Шрифт:
Интервал:
Закладка:
Телегин. Дружочек, я рад бы для тебя всею душой, но пойми же — в доме спят!
Астров. Играй!
Телегин тихо наигрывает.
Выпить бы надо. Пойдем, там, кажется, у нас еще коньяк остался. А как рассветет, ко мне поедем. Идёть? У меня есть фельдшер, который никогда не скажет «идет», а «идёть». Мошенник страшный. Так идёть? (Увидев входящую Соню.) Извините, я без галстука. (Быстро уходит; Телегин идет за ним.)
Соня. А ты, дядя Ваня, опять напился с доктором. Подружились ясные соколы. Ну, тот уж всегда такой, а ты-то с чего? B твои годы это совсем не к лицу.
Войницкий. Годы тут ни при чем. Когда нет настоящей жизни, то живут миражами. Все-таки лучше, чем ничего.
Соня. Сено у нас все скошено, идут каждый день дожди, все гниет, а ты занимаешься миражами. Ты совсем забросил хозяйство… Я работаю одна, совсем из сил выбилась… (Испуганно.) Дядя, у тебя на глазах слезы!
Войницкий. Какие слезы? Ничего нет… вздор… Ты сейчас взглянула на меня, как покойная твоя мать. Милая моя… (Жадно целует ее руки и лицо.) Сестра моя… милая сестра моя… Где она теперь? Если бы она знала! Ах, если бы она знала!
Соня. Что? Дядя, что знала?
Войницкий. Тяжело, нехорошо… Ничего… После… Ничего… Я уйду… (Уходит.)
Соня (стучит в дверь). Михаил Львович! Вы не спите? На минутку!
Астров (за дверью). Сейчас! (Немного погодя входит: он уже в жилетке и галстуке.) Что прикажете?
Соня. Сами вы пейте, если это вам не противно, но, умоляю, не давайте пить дяде. Ему вредно.
Астров. Хорошо. Мы не будем больше пить.
Пауза.
Я сейчас уеду к себе. Решено и подписано. Пока запрягут, будет уже рассвет.
Соня. Дождь идет. Погодите до утра.
Астров. Гроза идет мимо, только краем захватит. Поеду. И, пожалуйста, больше не приглашайте меня к вашему отцу. Я ему говорю — подагра, а он — ревматизм; я прошу лежать, он сидит. А сегодня так и вовсе не стал говорить со мною.
Соня. Избалован. (Ищет в буфете.) Хотите закусить?
Астров. Пожалуй, дайте.
Соня. Я люблю по ночам закусывать. B буфете, кажется, что-то есть. Он в жизни, говорят, имел большой успех у женщин, и его дамы избаловали. Вот берите сыр.

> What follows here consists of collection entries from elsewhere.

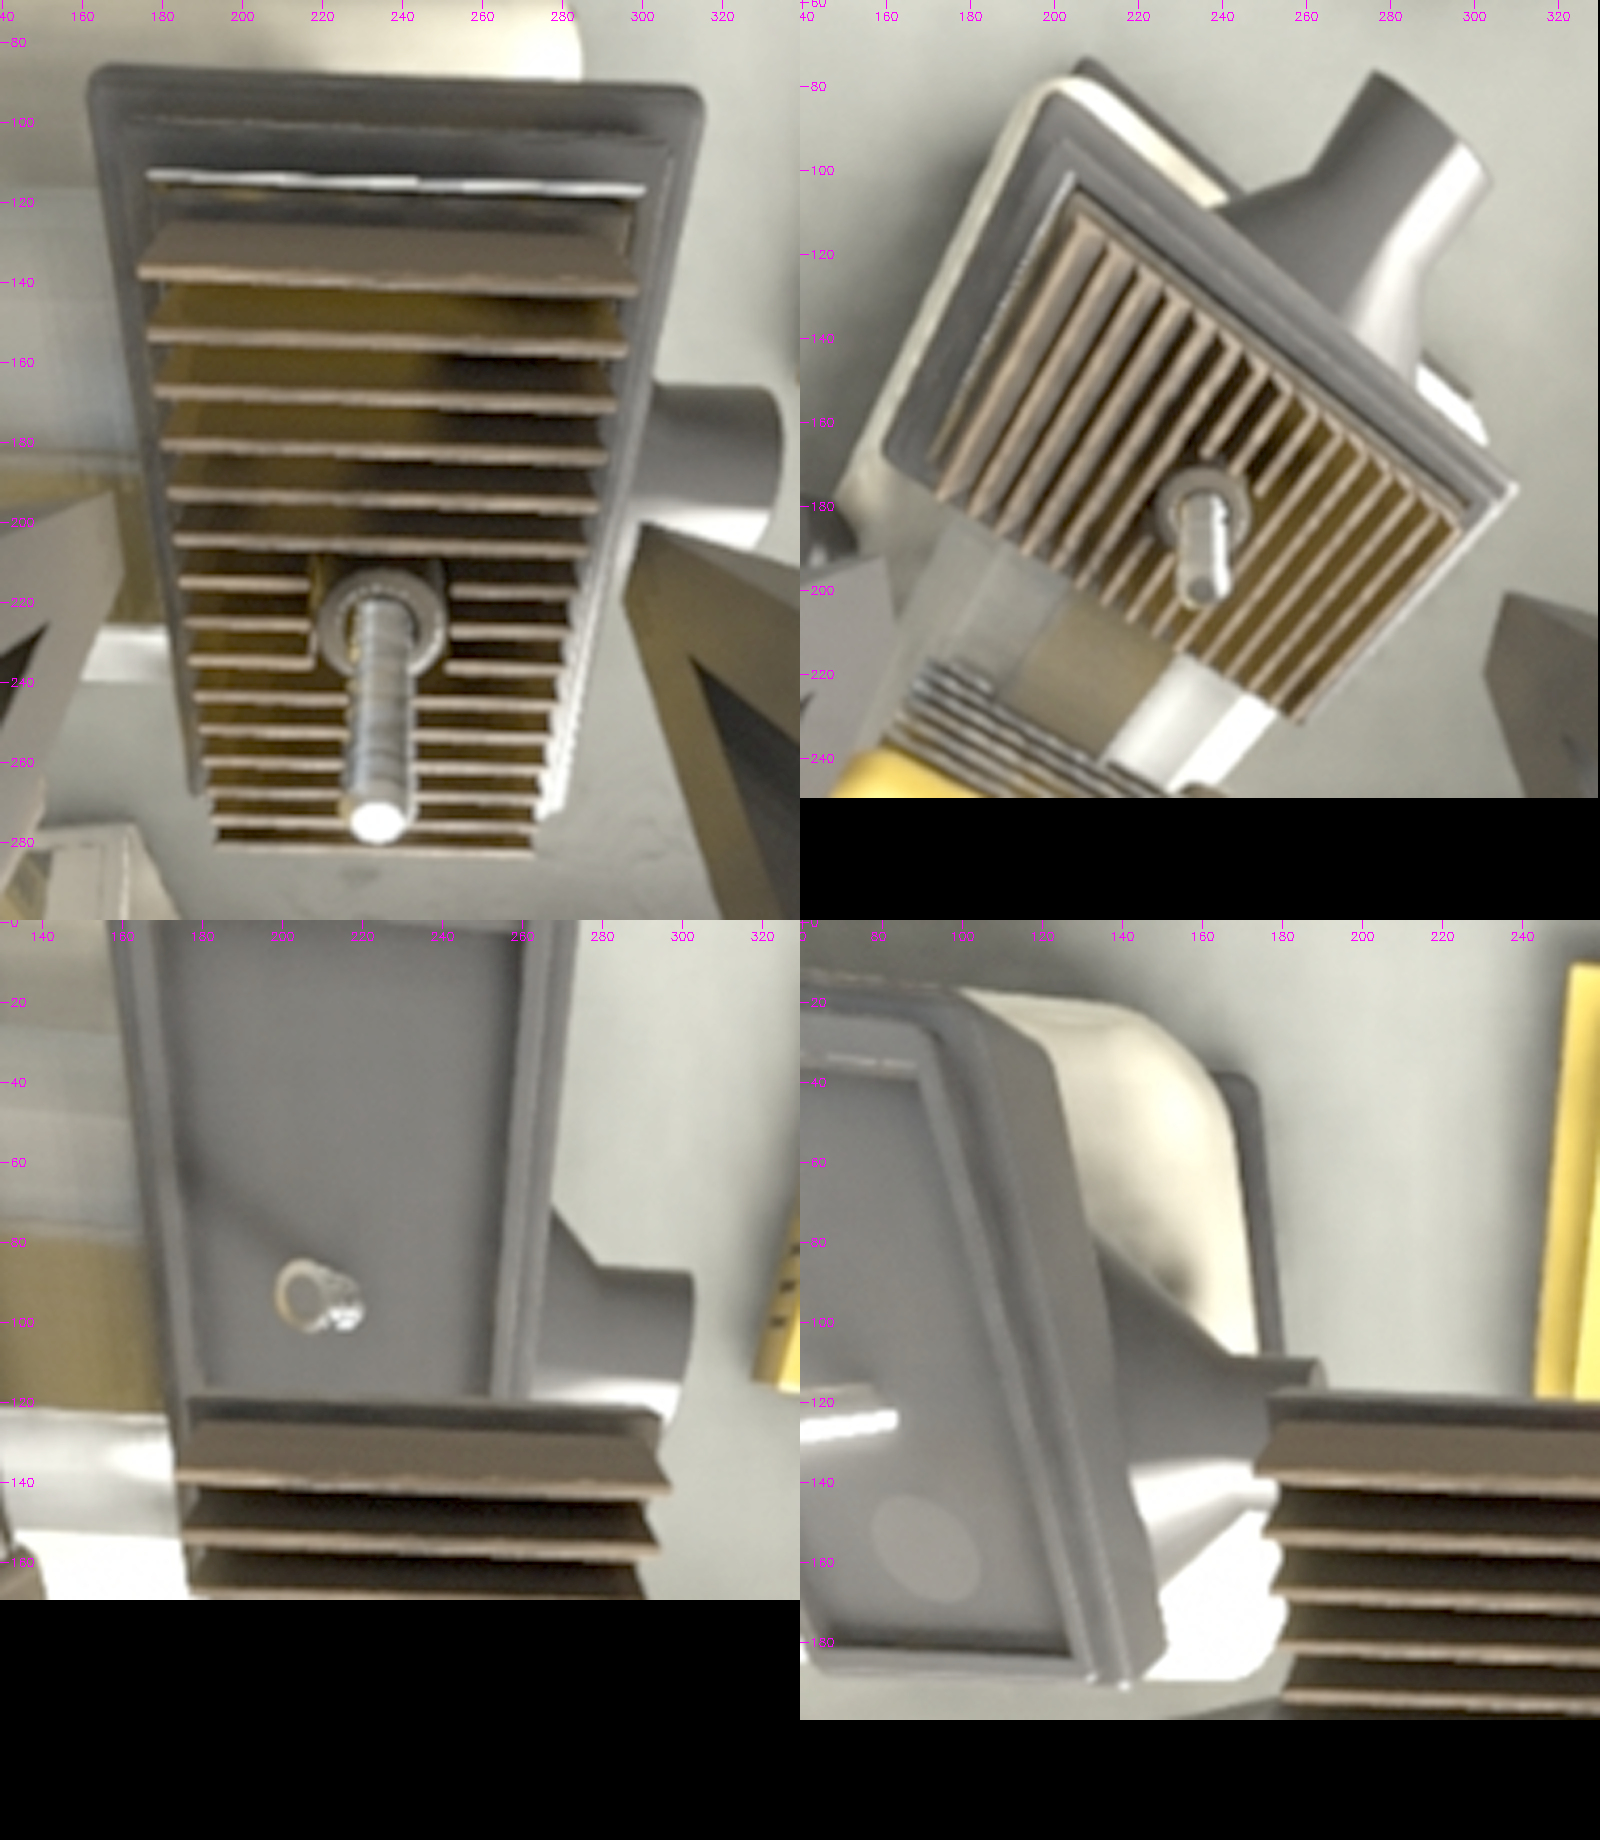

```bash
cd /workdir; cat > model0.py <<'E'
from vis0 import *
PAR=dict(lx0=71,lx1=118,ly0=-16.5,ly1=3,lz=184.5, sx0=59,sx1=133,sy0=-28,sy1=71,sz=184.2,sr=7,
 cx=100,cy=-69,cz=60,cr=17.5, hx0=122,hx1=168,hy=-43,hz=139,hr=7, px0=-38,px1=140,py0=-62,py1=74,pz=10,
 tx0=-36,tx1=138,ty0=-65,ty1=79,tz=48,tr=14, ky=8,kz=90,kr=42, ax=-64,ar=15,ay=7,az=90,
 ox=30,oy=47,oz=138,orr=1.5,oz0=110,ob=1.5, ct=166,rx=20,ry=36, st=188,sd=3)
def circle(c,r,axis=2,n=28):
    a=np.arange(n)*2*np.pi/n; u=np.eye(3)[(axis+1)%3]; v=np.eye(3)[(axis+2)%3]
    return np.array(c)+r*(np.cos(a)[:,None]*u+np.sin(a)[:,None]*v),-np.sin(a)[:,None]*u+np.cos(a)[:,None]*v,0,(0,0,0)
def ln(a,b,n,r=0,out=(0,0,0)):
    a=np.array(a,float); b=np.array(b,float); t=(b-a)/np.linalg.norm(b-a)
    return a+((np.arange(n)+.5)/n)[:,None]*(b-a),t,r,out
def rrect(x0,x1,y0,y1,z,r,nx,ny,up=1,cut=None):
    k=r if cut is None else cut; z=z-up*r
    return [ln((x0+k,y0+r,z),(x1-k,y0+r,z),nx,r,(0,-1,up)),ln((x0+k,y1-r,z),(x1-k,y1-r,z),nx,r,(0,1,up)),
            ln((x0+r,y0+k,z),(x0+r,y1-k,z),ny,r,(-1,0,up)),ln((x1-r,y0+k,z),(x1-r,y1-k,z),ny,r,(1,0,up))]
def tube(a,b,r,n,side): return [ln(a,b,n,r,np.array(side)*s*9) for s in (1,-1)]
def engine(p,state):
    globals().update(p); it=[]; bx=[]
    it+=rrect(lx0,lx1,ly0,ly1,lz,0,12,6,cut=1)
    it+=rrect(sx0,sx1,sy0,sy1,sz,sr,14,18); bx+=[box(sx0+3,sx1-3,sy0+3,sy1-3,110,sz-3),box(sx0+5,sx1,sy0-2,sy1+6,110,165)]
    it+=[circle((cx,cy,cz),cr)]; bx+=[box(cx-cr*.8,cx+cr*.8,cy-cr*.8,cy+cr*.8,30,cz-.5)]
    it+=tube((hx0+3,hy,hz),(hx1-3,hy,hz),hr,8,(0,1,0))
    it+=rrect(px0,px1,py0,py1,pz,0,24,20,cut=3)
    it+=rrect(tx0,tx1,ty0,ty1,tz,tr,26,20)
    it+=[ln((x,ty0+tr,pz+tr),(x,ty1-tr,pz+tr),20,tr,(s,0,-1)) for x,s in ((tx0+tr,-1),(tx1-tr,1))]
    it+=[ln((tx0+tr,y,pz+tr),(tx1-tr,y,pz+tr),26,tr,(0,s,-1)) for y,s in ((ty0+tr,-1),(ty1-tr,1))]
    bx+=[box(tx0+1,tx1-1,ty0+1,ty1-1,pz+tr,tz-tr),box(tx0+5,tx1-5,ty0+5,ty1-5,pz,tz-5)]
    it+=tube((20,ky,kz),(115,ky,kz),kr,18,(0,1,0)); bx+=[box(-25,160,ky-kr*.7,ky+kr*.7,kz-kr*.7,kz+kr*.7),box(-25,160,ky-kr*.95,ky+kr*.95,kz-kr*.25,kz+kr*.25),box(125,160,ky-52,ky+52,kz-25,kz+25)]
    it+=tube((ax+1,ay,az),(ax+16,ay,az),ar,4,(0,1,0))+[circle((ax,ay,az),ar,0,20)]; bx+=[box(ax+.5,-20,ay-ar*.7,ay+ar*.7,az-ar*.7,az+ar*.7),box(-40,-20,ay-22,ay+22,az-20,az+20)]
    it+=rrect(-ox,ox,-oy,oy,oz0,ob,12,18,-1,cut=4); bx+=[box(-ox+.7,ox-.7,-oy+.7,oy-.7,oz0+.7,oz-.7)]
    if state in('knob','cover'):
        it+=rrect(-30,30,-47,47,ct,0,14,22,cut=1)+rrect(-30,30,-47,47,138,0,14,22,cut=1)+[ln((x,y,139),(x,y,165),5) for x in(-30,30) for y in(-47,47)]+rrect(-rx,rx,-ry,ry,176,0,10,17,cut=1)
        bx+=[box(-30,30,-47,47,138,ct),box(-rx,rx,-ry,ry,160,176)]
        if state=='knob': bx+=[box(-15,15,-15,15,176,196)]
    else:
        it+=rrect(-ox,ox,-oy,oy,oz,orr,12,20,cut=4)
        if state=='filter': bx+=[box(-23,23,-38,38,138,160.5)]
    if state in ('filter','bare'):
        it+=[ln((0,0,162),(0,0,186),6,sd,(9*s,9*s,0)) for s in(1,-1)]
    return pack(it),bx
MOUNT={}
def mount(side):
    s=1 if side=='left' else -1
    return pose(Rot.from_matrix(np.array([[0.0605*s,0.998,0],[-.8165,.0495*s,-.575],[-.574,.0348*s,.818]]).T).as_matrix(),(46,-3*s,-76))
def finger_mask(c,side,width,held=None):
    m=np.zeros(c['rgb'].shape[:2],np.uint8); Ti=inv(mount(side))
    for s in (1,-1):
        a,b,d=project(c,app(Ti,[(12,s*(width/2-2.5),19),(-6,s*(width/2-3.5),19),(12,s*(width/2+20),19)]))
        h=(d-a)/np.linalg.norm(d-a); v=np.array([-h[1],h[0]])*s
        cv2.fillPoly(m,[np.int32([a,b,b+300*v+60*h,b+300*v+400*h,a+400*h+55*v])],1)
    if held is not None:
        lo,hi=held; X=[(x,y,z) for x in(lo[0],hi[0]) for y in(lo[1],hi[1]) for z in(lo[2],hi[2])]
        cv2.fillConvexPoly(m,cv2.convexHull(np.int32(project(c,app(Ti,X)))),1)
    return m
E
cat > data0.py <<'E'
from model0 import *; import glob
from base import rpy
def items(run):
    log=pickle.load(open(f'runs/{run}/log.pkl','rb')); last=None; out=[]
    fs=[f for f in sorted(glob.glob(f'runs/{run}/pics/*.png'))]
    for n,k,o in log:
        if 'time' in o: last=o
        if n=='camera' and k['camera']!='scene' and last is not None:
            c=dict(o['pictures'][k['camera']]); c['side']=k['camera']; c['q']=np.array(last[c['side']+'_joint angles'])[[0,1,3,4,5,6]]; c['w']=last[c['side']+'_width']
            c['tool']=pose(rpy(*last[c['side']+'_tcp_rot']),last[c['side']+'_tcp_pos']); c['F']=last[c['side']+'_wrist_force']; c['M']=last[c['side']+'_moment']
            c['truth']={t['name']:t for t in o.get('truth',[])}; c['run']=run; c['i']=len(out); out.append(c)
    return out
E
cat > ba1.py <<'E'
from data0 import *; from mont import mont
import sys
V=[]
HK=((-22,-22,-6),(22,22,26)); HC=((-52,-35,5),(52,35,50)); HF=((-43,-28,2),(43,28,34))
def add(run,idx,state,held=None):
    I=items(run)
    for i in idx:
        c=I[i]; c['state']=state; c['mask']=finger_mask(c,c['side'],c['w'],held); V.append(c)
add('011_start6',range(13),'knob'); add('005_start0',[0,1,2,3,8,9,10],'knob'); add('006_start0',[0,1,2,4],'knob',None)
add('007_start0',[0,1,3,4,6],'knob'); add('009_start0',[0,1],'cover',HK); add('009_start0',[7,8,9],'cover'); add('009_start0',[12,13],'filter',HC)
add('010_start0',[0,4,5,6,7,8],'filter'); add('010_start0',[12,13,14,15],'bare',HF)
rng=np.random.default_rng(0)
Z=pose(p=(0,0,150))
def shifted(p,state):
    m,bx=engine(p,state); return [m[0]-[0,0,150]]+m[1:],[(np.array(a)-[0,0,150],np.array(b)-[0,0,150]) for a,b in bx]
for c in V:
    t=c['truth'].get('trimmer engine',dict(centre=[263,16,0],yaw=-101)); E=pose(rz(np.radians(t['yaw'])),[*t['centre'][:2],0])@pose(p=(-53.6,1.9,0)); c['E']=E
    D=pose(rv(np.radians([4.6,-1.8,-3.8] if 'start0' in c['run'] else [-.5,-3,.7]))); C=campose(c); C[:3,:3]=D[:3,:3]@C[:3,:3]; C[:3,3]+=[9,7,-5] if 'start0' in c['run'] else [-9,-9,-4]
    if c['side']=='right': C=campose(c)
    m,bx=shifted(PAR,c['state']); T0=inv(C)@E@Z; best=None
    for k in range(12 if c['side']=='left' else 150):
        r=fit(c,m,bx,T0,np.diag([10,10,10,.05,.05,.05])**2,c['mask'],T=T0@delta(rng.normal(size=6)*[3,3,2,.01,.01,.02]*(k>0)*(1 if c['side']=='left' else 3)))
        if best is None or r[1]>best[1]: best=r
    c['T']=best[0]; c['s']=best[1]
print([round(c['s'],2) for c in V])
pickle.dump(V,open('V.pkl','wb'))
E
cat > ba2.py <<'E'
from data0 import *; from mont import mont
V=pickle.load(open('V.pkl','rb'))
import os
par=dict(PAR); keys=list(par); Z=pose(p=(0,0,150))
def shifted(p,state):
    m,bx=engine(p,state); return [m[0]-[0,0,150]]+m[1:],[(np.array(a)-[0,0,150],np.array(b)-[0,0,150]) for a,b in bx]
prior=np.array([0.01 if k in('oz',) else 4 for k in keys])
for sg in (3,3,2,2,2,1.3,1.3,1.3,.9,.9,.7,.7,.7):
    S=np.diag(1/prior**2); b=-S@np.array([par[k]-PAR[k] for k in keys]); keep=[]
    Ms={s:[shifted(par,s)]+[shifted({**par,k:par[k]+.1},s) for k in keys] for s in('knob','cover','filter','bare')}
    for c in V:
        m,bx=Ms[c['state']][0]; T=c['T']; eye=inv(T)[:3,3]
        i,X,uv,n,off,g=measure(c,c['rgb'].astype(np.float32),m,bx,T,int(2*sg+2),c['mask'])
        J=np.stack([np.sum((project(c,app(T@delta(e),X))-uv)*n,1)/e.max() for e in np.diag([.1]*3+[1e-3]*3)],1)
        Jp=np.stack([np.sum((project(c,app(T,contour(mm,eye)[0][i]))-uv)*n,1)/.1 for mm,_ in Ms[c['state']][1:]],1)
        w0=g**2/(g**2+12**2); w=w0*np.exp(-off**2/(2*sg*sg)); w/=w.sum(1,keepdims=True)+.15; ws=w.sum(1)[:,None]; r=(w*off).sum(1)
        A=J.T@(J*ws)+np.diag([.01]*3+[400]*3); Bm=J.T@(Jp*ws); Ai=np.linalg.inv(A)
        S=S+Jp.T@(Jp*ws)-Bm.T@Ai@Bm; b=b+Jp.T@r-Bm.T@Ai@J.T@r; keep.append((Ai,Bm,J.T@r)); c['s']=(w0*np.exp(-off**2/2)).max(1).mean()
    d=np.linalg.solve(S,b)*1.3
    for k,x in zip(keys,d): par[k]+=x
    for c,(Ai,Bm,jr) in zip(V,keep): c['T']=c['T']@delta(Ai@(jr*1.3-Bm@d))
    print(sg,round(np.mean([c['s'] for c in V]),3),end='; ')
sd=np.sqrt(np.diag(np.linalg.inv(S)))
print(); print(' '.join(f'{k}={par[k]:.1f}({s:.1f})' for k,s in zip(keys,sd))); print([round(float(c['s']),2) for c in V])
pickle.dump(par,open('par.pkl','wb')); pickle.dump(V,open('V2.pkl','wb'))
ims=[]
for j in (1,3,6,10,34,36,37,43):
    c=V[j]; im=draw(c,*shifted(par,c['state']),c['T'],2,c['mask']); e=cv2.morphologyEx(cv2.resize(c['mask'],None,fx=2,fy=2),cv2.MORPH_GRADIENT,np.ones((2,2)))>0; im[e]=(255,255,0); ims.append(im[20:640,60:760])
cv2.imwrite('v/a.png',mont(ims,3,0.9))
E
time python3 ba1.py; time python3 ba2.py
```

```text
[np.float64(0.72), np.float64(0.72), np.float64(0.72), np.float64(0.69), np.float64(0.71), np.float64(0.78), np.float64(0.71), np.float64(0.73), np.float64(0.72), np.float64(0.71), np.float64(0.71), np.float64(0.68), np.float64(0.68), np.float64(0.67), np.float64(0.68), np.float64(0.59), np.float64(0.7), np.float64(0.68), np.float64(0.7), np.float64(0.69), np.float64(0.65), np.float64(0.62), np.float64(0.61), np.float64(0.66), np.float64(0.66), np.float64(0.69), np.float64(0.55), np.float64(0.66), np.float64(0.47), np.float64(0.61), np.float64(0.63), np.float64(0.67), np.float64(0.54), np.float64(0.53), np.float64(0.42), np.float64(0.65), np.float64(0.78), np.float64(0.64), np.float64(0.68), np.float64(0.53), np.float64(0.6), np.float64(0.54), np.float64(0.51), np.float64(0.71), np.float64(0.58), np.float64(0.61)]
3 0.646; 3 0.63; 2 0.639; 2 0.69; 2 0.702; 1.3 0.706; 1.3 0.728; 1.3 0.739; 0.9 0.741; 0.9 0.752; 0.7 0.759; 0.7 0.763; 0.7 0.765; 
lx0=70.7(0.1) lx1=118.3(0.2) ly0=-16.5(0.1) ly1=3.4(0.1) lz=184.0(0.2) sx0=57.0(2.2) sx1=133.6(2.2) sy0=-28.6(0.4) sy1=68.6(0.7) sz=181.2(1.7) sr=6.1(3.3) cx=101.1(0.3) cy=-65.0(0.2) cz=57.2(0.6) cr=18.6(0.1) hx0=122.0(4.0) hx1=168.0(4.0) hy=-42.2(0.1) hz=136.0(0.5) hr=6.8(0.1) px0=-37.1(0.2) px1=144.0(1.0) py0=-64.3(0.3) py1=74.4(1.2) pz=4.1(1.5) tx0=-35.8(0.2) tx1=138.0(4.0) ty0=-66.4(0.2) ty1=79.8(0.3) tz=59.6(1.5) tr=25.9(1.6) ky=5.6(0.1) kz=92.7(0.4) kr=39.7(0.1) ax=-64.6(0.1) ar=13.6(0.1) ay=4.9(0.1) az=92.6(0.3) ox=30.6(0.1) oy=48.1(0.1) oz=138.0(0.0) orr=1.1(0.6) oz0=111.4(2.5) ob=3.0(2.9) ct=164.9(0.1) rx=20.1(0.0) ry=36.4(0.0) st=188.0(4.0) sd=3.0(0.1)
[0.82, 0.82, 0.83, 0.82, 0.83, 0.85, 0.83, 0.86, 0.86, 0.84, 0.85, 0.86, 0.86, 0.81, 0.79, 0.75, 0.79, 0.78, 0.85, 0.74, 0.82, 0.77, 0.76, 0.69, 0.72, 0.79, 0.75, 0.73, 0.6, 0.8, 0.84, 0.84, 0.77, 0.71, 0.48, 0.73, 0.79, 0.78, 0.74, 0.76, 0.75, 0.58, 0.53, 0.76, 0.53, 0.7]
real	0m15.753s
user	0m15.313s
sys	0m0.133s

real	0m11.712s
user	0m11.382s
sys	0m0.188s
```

Оба стоят у буфета и едят.
Астров. Я сегодня ничего не ел, только пил. У вашего отца тяжелый характер. (Достает из буфета бутылку.) Можно? (Выпивает рюмку.) Здесь никого нет, и можно говорить прямо. Знаете, мне кажется, что в вашем доме я не выжил бы одного месяца, задохнулся бы в этом воздухе… Ваш отец, который весь ушел в свою подагру и в книги, дядя Ваня со своею хандрой, ваша бабушка, наконец, ваша мачеха…
Соня. Что мачеха?
Астров. B человеке должно быть все прекрасно: и лицо, и одежда, и душа, и мысли. Она прекрасна, спора нет, но… ведь она только ест, спит, гуляет, чарует всех нас своею красотой — и больше ничего. У нее нет никаких обязанностей, на нее работают другие… Ведь так? А праздная жизнь не может быть чистою.
Пауза.
Впрочем, быть может, я отношусь слишком строго. Я не удовлетворен жизнью, как ваш дядя Ваня, и оба мы становимся брюзгами.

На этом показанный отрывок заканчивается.